Disorders of biomineralization (FGF23/phosphate axis)

Osteoglophonic dysplasia (OGD) is a skeletal disorder caused by gain-of-function variants in FGFR1 leading to profound short stature, skeletal deformities, craniofacial abnormalities due to premature fusion of the sutures (craniosynostosis), and FGF23 excess. There is no treatment currently available for patients with OGD. We chose to study this condition to further our understanding of FGF23 biology and to assess the effects of modulation of the overactive FGFR1 signaling pathway. The experience gained by studying OGD will provide expertise in bone biology that will prove fruitful in studying novel skeletal dysplasias identified through the group’s natural history study. We established the first mouse model of OGD, which closely recapitulates the human phenotype, and have shown promising results repurposing an FDA-approved drug in treating disease manifestations in this OGD model. The USG will continue to explore new therapies in this and emerging mouse models of OGD.
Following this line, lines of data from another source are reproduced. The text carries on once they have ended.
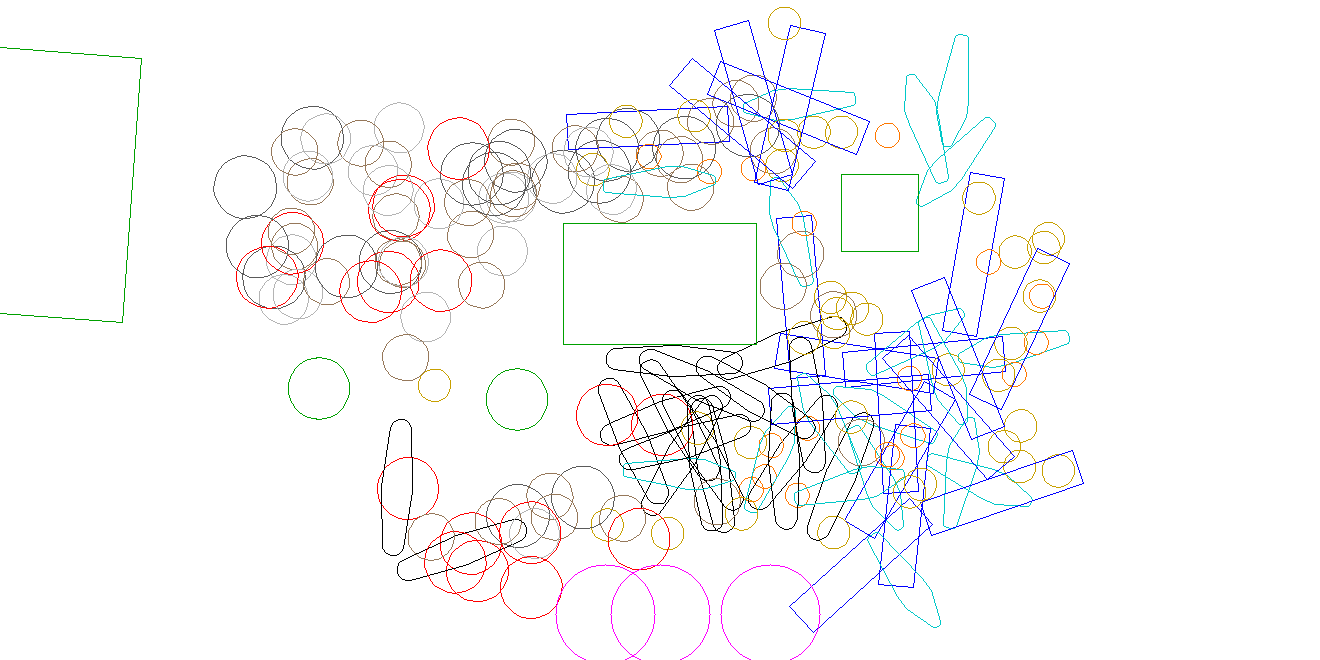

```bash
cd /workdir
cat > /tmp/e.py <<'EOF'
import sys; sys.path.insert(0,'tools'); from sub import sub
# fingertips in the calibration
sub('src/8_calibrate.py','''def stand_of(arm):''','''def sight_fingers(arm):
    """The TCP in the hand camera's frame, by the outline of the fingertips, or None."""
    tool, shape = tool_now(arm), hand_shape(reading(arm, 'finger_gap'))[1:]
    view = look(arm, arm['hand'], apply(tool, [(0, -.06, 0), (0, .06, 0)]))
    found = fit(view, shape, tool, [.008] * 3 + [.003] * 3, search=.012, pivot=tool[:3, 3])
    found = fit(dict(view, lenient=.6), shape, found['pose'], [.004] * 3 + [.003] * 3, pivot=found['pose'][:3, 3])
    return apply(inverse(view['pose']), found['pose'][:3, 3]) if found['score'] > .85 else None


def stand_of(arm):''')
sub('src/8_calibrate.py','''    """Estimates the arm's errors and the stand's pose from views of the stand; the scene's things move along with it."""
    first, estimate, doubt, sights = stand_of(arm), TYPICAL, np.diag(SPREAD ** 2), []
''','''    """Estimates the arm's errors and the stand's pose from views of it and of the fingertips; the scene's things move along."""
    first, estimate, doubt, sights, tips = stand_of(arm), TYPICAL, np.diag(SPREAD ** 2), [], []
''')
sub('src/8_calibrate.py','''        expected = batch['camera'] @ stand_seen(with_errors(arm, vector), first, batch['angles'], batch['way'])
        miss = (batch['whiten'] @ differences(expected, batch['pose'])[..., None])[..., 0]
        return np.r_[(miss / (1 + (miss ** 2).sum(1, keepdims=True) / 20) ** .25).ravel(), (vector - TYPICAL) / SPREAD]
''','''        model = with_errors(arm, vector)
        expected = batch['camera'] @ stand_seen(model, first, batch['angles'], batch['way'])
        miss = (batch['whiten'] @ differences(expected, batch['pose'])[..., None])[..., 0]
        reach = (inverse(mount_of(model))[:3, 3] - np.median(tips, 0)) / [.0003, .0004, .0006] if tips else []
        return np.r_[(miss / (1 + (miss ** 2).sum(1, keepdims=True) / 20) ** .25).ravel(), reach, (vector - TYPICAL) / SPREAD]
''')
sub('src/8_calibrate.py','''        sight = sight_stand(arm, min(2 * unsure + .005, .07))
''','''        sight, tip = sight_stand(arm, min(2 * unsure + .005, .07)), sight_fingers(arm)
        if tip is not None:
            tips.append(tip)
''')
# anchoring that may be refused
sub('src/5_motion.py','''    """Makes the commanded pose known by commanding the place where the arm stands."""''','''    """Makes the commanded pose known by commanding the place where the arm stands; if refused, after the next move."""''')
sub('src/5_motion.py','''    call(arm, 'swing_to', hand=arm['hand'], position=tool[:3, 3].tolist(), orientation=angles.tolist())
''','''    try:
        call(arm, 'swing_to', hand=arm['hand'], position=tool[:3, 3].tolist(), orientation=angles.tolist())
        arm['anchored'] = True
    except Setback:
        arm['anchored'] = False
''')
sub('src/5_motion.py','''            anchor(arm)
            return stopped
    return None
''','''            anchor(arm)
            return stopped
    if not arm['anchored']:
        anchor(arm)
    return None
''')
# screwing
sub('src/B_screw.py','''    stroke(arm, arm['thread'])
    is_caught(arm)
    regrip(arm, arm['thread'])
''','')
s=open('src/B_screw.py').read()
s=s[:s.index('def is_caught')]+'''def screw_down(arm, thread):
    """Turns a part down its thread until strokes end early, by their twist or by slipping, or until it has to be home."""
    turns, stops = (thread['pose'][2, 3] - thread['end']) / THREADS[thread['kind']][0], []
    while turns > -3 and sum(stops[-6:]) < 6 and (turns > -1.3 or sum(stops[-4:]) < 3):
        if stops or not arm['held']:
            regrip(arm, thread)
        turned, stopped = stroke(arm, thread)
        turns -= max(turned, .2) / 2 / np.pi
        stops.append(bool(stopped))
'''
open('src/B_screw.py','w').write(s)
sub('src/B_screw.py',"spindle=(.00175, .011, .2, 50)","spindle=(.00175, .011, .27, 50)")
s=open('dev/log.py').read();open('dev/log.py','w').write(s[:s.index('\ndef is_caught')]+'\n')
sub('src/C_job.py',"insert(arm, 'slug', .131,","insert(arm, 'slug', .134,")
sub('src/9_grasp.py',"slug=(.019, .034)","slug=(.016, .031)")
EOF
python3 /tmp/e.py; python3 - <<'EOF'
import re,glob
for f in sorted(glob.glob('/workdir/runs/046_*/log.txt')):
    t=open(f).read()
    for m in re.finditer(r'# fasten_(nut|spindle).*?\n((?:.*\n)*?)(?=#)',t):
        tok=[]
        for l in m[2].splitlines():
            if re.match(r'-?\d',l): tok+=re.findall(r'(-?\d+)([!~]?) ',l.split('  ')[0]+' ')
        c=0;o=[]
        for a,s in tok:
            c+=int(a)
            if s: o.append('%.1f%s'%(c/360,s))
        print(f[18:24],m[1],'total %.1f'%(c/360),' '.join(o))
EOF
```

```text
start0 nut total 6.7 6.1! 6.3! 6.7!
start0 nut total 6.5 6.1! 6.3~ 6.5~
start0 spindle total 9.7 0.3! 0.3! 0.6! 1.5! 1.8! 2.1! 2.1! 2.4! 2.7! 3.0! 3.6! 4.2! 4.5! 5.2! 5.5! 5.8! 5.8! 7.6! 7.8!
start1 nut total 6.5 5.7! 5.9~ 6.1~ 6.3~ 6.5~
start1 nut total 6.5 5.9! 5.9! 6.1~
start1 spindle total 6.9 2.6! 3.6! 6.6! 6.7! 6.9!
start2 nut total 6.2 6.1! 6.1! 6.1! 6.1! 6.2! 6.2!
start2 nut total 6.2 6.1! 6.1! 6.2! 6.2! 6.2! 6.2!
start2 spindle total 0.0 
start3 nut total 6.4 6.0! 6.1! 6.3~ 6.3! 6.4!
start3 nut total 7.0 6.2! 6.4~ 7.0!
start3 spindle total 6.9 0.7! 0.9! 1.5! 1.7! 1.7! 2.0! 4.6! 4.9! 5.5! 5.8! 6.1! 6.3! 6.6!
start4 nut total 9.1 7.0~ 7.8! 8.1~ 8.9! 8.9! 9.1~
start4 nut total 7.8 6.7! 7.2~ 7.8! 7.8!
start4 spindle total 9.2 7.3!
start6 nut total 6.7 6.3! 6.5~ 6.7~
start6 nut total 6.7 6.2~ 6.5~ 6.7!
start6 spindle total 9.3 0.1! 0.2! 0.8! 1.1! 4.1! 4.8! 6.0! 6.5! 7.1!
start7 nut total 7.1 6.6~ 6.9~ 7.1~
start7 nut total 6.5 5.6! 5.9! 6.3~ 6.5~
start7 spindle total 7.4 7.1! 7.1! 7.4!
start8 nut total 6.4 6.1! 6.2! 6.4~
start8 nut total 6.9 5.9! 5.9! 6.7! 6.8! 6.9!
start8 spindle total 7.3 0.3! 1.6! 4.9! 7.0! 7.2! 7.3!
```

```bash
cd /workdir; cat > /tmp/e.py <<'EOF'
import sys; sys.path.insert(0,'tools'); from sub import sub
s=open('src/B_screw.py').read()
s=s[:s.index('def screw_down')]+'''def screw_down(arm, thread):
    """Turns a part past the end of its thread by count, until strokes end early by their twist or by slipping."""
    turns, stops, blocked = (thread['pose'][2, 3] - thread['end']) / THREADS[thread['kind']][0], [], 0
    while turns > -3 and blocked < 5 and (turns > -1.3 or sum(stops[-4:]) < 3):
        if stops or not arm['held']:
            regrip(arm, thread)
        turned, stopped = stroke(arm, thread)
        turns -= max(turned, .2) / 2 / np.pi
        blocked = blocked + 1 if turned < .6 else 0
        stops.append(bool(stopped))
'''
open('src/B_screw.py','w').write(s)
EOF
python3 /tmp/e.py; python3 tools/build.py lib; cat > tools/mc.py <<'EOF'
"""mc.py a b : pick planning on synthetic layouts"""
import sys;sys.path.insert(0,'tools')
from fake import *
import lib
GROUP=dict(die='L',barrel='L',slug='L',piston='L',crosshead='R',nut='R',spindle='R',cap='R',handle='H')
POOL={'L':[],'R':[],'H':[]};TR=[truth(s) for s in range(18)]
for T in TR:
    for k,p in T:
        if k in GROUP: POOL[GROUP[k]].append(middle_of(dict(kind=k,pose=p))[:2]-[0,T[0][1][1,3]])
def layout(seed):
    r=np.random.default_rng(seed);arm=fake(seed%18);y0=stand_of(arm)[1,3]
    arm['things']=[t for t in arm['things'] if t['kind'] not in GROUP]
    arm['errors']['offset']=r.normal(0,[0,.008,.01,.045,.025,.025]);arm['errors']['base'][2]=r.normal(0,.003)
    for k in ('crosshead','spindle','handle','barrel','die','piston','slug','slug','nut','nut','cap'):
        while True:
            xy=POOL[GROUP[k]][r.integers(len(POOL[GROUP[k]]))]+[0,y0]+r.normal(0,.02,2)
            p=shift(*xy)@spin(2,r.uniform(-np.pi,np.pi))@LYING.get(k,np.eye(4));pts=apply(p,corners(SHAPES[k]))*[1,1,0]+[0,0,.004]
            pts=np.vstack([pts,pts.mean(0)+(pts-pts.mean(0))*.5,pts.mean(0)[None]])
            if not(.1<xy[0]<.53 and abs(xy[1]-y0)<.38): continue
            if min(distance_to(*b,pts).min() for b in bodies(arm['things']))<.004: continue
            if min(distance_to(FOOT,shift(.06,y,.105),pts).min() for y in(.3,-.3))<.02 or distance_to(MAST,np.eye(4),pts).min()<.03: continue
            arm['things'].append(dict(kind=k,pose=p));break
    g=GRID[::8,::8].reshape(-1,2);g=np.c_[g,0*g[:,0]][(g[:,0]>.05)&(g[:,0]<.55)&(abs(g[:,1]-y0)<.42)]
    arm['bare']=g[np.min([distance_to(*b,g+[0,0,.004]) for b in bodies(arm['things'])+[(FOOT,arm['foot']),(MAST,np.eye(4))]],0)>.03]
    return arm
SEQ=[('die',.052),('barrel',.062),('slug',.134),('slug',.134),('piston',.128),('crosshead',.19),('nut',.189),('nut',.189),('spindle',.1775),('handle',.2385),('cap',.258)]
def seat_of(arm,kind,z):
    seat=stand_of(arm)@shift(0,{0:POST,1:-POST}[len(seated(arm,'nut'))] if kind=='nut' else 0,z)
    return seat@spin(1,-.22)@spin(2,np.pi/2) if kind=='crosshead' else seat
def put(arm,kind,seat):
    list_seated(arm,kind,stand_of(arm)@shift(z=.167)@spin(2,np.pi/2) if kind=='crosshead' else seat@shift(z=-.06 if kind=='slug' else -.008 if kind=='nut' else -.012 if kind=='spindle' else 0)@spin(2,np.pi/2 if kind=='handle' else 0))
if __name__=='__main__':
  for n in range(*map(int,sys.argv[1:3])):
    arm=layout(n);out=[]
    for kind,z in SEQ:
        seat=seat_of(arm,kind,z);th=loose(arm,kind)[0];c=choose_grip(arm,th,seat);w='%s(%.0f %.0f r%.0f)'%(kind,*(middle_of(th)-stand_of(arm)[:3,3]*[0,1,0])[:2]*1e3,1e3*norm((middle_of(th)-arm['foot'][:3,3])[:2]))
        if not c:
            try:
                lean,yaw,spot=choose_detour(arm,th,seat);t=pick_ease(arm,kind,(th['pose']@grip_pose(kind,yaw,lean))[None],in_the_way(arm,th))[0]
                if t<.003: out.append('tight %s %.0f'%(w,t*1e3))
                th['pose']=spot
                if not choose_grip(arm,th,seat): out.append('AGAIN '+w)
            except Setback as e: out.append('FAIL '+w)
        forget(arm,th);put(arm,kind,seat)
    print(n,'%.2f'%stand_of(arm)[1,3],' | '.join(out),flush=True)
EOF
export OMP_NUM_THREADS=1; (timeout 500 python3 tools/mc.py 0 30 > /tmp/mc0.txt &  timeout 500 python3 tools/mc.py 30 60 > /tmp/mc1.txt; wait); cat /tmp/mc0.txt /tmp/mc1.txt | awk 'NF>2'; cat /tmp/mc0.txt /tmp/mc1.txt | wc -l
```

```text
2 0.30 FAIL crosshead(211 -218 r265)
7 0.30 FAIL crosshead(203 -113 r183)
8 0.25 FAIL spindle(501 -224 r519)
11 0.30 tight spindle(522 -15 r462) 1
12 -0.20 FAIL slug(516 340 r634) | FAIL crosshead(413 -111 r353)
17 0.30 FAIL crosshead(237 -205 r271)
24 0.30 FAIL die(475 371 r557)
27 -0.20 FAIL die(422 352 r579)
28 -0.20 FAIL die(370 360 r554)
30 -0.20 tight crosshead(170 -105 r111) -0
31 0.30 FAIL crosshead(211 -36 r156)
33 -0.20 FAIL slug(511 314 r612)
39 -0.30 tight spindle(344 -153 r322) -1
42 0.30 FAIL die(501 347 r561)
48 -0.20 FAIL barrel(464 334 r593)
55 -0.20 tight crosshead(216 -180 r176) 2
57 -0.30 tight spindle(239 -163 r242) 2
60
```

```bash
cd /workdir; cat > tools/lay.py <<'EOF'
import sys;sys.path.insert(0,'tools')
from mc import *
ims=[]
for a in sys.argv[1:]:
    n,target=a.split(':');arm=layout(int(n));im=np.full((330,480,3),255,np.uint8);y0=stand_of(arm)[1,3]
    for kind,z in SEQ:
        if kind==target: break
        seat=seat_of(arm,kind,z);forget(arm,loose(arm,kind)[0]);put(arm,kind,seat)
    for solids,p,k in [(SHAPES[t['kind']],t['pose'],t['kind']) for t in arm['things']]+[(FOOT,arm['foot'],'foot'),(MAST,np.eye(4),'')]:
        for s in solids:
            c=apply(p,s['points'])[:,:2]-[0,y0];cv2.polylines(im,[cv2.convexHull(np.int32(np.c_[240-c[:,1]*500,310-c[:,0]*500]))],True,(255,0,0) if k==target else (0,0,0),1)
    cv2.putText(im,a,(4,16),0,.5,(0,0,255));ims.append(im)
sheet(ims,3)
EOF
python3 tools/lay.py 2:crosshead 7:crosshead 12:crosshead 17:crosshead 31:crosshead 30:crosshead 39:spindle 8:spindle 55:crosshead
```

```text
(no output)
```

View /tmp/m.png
A second disorder affecting FGF23/phosphate biology is ENPP1 deficiency, characterized by arterial calcification and stenosis often fatal in the first year of life (Generalized Arterial Calcification of Infancy, or GACI). Those who survive the disease (or those with milder forms of ENPP1 deficiency) develop excess FGF23 by a largely unexplained mechanism (Autosomal Recessive Hypophosphatemic Rickets type 2, or ARHR2). The USG is actively working on characterizing the cause of FGF23 excess in ENPP1 deficiency, hoping to gain better understanding of the pathways regulating FGF23 and phosphate physiology. We are also interested in improving therapeutic options available for patients with ENPP1 deficiency.

Skeletal dysplasias of unknown cause

Trevor disease is characterized by tumors composed of bone and cartilage that develop within the epiphyses of long bones, leading to joint enlargement, deformity, decreased mobility, pain, and abnormal ambulation. We performed exome and genome sequencing in samples from patients with Trevor disease, and identified a pathogenic variant in five patients. We established a mouse model of the disease that closely recapitulates the human phenotype, and we’re currently testing therapies that target the disease mechanism.

The USG is also actively involved in investigating the etiology of genochondromatosis, an autosomal dominant disorder of cartilage development characterized by overgrowth of growth plates into the metaphyses of long bones. The overgrown lesions represent chondromas, or tissue composed of cartilage, and lead to bone pain, deformities, and occasionally fractures, significantly affecting the quality of life of patients. Finally, we study prenatal Caffey disease, characterized by massive new bone formation in utero, before 35 weeks of gestation. The identification of the cause of these disorders might uncover novel pathways involved in cartilage and bone formation.